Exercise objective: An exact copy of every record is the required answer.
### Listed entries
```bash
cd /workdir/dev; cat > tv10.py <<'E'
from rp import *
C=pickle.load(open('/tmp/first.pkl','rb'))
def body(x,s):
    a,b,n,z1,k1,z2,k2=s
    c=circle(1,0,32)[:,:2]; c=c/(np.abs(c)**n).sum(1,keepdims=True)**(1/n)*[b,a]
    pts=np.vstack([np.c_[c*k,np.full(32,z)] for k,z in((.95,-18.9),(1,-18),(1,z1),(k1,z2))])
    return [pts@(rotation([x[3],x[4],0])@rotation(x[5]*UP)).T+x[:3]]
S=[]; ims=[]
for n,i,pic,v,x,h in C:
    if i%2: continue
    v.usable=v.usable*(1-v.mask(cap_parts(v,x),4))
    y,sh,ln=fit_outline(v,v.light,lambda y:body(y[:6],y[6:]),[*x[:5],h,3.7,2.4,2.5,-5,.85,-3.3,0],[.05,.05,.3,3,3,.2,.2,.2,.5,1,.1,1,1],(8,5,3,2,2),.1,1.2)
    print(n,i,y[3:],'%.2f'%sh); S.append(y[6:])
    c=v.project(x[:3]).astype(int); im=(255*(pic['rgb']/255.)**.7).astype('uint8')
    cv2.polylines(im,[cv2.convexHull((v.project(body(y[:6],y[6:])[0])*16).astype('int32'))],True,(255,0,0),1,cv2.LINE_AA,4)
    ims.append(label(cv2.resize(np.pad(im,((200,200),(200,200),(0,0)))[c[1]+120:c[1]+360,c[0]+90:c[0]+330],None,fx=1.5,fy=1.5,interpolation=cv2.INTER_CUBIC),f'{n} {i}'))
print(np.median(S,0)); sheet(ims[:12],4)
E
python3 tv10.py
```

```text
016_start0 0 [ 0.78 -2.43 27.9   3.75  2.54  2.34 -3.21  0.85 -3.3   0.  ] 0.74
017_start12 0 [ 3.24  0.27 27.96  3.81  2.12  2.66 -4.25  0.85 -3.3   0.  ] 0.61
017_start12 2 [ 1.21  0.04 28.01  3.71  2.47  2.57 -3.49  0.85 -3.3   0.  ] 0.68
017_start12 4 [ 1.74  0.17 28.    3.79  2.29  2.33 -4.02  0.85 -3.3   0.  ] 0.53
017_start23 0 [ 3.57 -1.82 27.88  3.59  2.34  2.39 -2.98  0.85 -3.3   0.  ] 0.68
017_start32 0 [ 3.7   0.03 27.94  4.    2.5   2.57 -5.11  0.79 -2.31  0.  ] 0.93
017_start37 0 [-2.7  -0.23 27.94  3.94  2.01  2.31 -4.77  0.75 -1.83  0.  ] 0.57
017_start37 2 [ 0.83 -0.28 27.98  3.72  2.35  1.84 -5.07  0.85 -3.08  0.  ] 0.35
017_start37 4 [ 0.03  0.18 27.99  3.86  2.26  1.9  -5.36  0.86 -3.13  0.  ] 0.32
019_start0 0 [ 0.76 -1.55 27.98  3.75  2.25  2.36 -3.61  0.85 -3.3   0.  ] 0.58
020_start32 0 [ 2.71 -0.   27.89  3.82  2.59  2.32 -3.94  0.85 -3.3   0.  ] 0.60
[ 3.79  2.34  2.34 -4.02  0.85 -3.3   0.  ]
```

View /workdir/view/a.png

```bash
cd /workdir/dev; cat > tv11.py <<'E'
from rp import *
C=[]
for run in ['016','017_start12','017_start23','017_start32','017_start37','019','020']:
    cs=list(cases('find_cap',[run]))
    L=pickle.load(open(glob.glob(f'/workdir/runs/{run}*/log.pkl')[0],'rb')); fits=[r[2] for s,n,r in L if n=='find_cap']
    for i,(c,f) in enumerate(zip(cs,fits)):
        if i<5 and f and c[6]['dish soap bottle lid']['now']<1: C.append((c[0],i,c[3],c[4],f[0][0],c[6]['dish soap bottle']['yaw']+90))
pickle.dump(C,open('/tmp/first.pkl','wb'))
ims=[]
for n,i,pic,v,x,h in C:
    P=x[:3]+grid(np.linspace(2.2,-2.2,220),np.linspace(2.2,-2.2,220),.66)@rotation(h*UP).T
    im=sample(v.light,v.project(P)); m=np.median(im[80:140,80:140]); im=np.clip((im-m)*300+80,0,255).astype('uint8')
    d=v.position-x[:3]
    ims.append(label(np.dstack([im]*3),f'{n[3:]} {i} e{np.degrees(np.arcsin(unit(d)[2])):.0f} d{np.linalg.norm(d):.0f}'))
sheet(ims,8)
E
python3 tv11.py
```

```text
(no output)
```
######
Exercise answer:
```bash
cd /workdir/dev; cat > tv10.py <<'E'
from rp import *
C=pickle.load(open('/tmp/first.pkl','rb'))
def body(x,s):
    a,b,n,z1,k1,z2,k2=s
    c=circle(1,0,32)[:,:2]; c=c/(np.abs(c)**n).sum(1,keepdims=True)**(1/n)*[b,a]
    pts=np.vstack([np.c_[c*k,np.full(32,z)] for k,z in((.95,-18.9),(1,-18),(1,z1),(k1,z2))])
    return [pts@(rotation([x[3],x[4],0])@rotation(x[5]*UP)).T+x[:3]]
S=[]; ims=[]
for n,i,pic,v,x,h in C:
    if i%2: continue
    v.usable=v.usable*(1-v.mask(cap_parts(v,x),4))
    y,sh,ln=fit_outline(v,v.light,lambda y:body(y[:6],y[6:]),[*x[:5],h,3.7,2.4,2.5,-5,.85,-3.3,0],[.05,.05,.3,3,3,.2,.2,.2,.5,1,.1,1,1],(8,5,3,2,2),.1,1.2)
    print(n,i,y[3:],'%.2f'%sh); S.append(y[6:])
    c=v.project(x[:3]).astype(int); im=(255*(pic['rgb']/255.)**.7).astype('uint8')
    cv2.polylines(im,[cv2.convexHull((v.project(body(y[:6],y[6:])[0])*16).astype('int32'))],True,(255,0,0),1,cv2.LINE_AA,4)
    ims.append(label(cv2.resize(np.pad(im,((200,200),(200,200),(0,0)))[c[1]+120:c[1]+360,c[0]+90:c[0]+330],None,fx=1.5,fy=1.5,interpolation=cv2.INTER_CUBIC),f'{n} {i}'))
print(np.median(S,0)); sheet(ims[:12],4)
E
python3 tv10.py
```

```text
016_start0 0 [ 0.78 -2.43 27.9   3.75  2.54  2.34 -3.21  0.85 -3.3   0.  ] 0.74
017_start12 0 [ 3.24  0.27 27.96  3.81  2.12  2.66 -4.25  0.85 -3.3   0.  ] 0.61
017_start12 2 [ 1.21  0.04 28.01  3.71  2.47  2.57 -3.49  0.85 -3.3   0.  ] 0.68
017_start12 4 [ 1.74  0.17 28.    3.79  2.29  2.33 -4.02  0.85 -3.3   0.  ] 0.53
017_start23 0 [ 3.57 -1.82 27.88  3.59  2.34  2.39 -2.98  0.85 -3.3   0.  ] 0.68
017_start32 0 [ 3.7   0.03 27.94  4.    2.5   2.57 -5.11  0.79 -2.31  0.  ] 0.93
017_start37 0 [-2.7  -0.23 27.94  3.94  2.01  2.31 -4.77  0.75 -1.83  0.  ] 0.57
017_start37 2 [ 0.83 -0.28 27.98  3.72  2.35  1.84 -5.07  0.85 -3.08  0.  ] 0.35
017_start37 4 [ 0.03  0.18 27.99  3.86  2.26  1.9  -5.36  0.86 -3.13  0.  ] 0.32
019_start0 0 [ 0.76 -1.55 27.98  3.75  2.25  2.36 -3.61  0.85 -3.3   0.  ] 0.58
020_start32 0 [ 2.71 -0.   27.89  3.82  2.59  2.32 -3.94  0.85 -3.3   0.  ] 0.60
[ 3.79  2.34  2.34 -4.02  0.85 -3.3   0.  ]
```

View /workdir/view/a.png

```bash
cd /workdir/dev; cat > tv11.py <<'E'
from rp import *
C=[]
for run in ['016','017_start12','017_start23','017_start32','017_start37','019','020']:
    cs=list(cases('find_cap',[run]))
    L=pickle.load(open(glob.glob(f'/workdir/runs/{run}*/log.pkl')[0],'rb')); fits=[r[2] for s,n,r in L if n=='find_cap']
    for i,(c,f) in enumerate(zip(cs,fits)):
        if i<5 and f and c[6]['dish soap bottle lid']['now']<1: C.append((c[0],i,c[3],c[4],f[0][0],c[6]['dish soap bottle']['yaw']+90))
pickle.dump(C,open('/tmp/first.pkl','wb'))
ims=[]
for n,i,pic,v,x,h in C:
    P=x[:3]+grid(np.linspace(2.2,-2.2,220),np.linspace(2.2,-2.2,220),.66)@rotation(h*UP).T
    im=sample(v.light,v.project(P)); m=np.median(im[80:140,80:140]); im=np.clip((im-m)*300+80,0,255).astype('uint8')
    d=v.position-x[:3]
    ims.append(label(np.dstack([im]*3),f'{n[3:]} {i} e{np.degrees(np.arcsin(unit(d)[2])):.0f} d{np.linalg.norm(d):.0f}'))
sheet(ims,8)
E
python3 tv11.py
```

```text
(no output)
```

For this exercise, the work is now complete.